O portal Setor Saúde procurou a Secretaria Municipal de Saúde de Porto Alegre para buscar detalhes do plano de abertura novos leitos para o período assinalado pelos pesquisadores. Até o fechamento da matéria, o órgão ainda não havia respondido.

Prefeitura e gestores avaliam restrições mais duras

Um dos caminhos para enfrentar a situação é buscar diminuir a intensidade de novas internações, ou seja, freando o contágio. Em reuniões virtuais realizadas no dia 22, com representantes de hospitais e empresários, o prefeito Nelson Marchezan Júnior analisou o cenário atual da pandemia do novo coronavírus na Capital. “Tomara que tenhamos a diminuição de demanda por leitos de UTI nos próximos dias, mas neste cenário não temos como liberar atividades econômicas”, disse o prefeito Nelson Marchezan Júnior.


A diretora-presidente do Hospital de Clínicas de Porto Alegre (HCPA), Nadine Clausell, defende que é preciso reduzir a circulação de pessoas para diminuir a propagação do vírus. “Como gestora de hospital público, sou coerente aos dados técnicos e científicos.
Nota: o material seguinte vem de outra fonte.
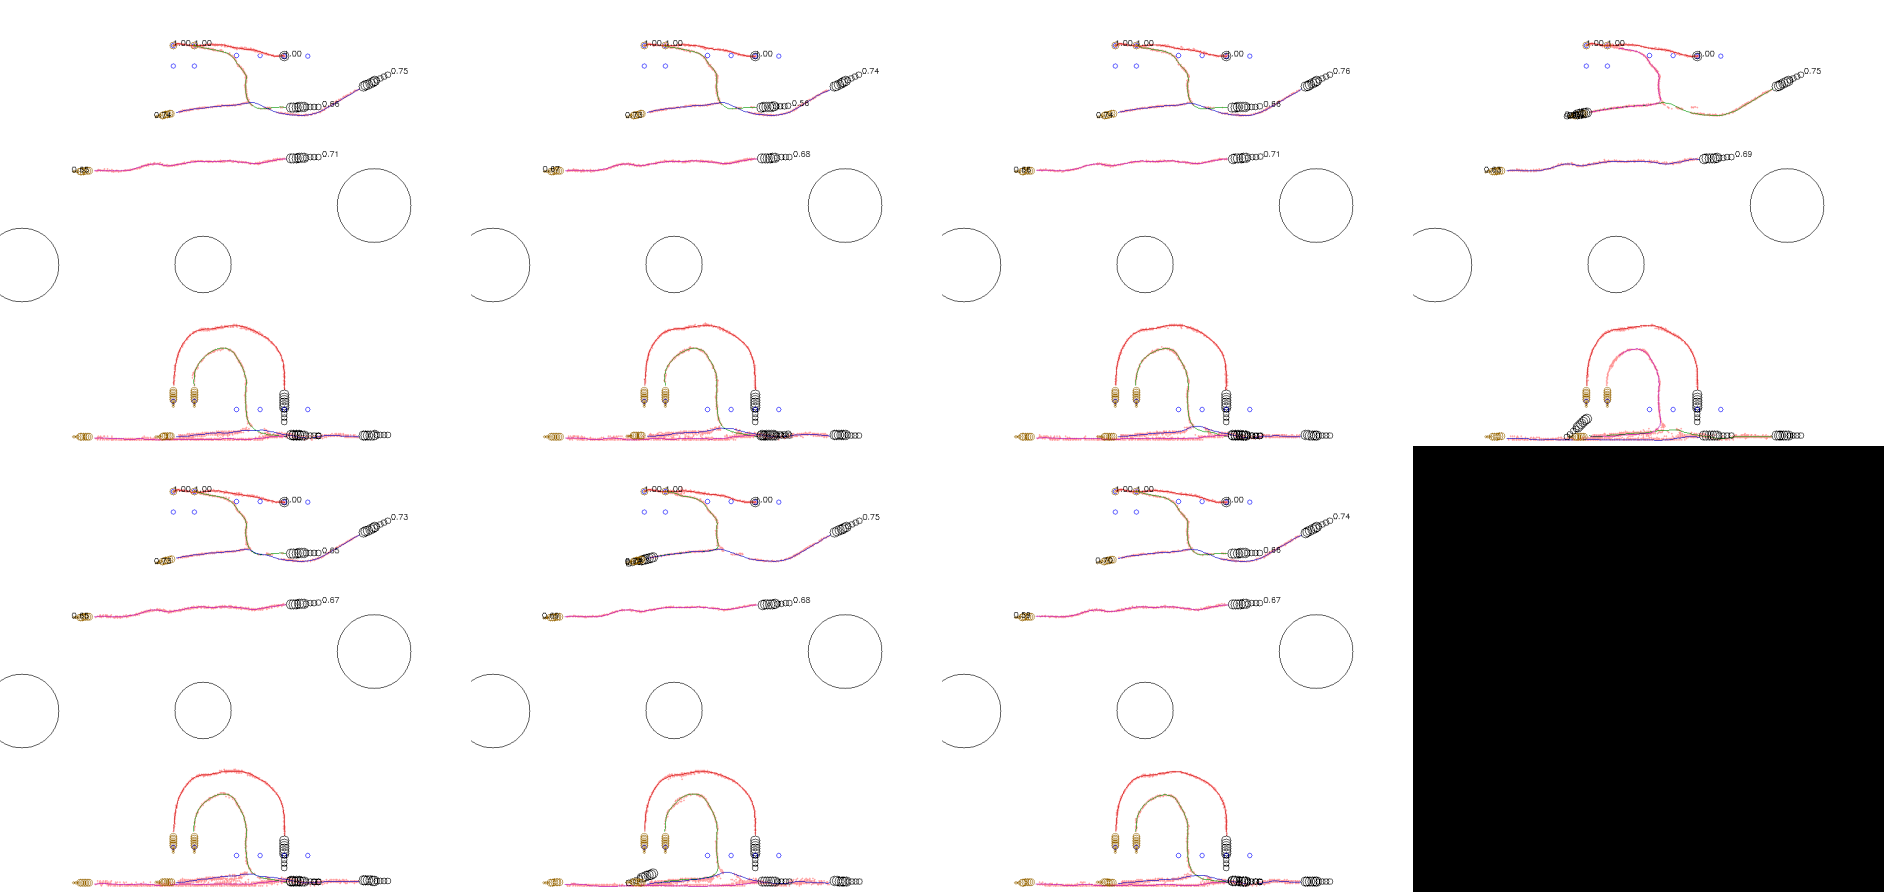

Cada um tem que fazer a sua parte”, afirma. O diretor médico Milton Berger observa que a instituição está próxima do limite físico e humano de atendimento.

Segundo o diretor do Grupo Hospitalar Conceição, Claudio Oliveira, o hospital abriu processo de seleção para contratação de médicos intensivistas para ter capacidade de abrir novos leitos. “Estamos preocupados com o aumento de casos”, observa.


Ambos hospitais são referência ao atendimento de pacientes com Covid pelo Sistema Único de Saúde (SUS). O HCPA apresenta no dia 23, 90 pacientes com Covid internados (81 confirmados e nove suspeitos), e taxa de ocupação de 92% na UTI. Já o Hospital Conceição (Grupo Hospitalar Conceição) conta com 46 pacientes com coronavírus na UTI (39 confirmados internados, 5 confirmados em processo de migração para um leito de UTI e dois suspeitos internados), com taxa de ocupação de 97,33%.

O crescimento de internações vem gerando níveis altíssimos de preocupação no setor hospitalar. A área de gestão têm tido que lidar com o alto grau de stress de seus colaboradores, número elevado de afastamentos de profissionais de saúde, dificuldade em encontrar novos profissionais para contratação e até mesmo problemas como o desabastecimento de medicamentos. Em iniciativa da Prefeitura, gestores e profissionais de hospitais gravaram depoimentos em vídeo. No material, alertam para a necessidade da população restringir ao máximo a circulação.